Social Investments Reward Social and Economic Dividends
- The Denver SIB Initiative demonstrated that the "pay for success" model can work as a strategy to scale supportive housing as a solution to chronic homelessness. The upfront investment was one of the most significant influxes of service funding for supportive housing ever made in Colorado.
- The project was so successful as it progressed the City of Denver expanded it by 75 slots in 2018 through a direct performance-based contract with Colorado Coalition for the Homeless without upfront capital from investors and has agreed to fund ongoing services for all participants in the Denver SIB Initiative.
- This commitment of services funding was critical to leveraging the housing resources needed in the project and ensuring stability for tenants. The SIB provides an impressive local template to understand the financial investment and service model required to reach the expected results.
The Denver SIB Initiative is also a powerful illustration of the positive outcomes that result when a group of committed stakeholders comes together around a shared definition of success. For five years, the project stakeholders: investors, services providers, evaluator, City of Denver, CSH, and ECP, met to review performance and solve problems in real time.
Over the project duration, each governance committee meeting began with a story of how a participant's life improved after the supportive housing intervention.
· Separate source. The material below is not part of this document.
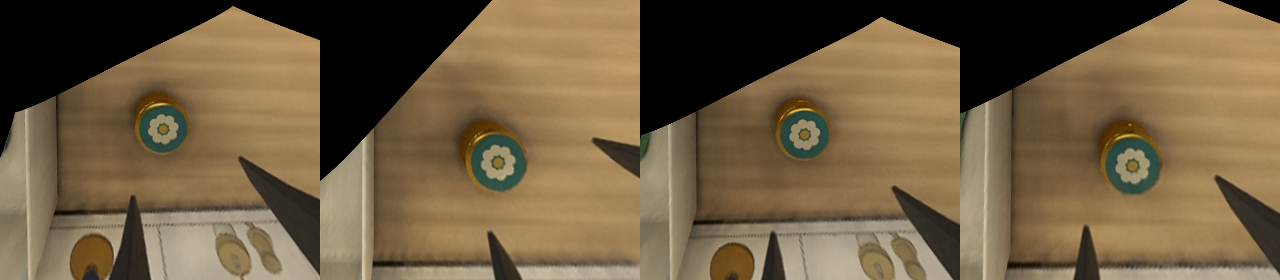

This project's opportunity to offer supportive housing to people was always at the center of this work. As with most supportive housing projects, there were bumps in the road. The difference here is that this project's unique structure provided the information and quality improvement structure needed to address the hurdles. As the project manager, CSH had the privilege to witness all the stakeholders' collaboration, passion, and dedication.
Our vantage point on this project has left us more convinced than ever that communities and our nation can commit to ending the cycles of justice involvement and homelessness for thousands of Americans. We know that providing affordable housing with flexible person-centered supportive services makes the difference. Supportive housing is the solution.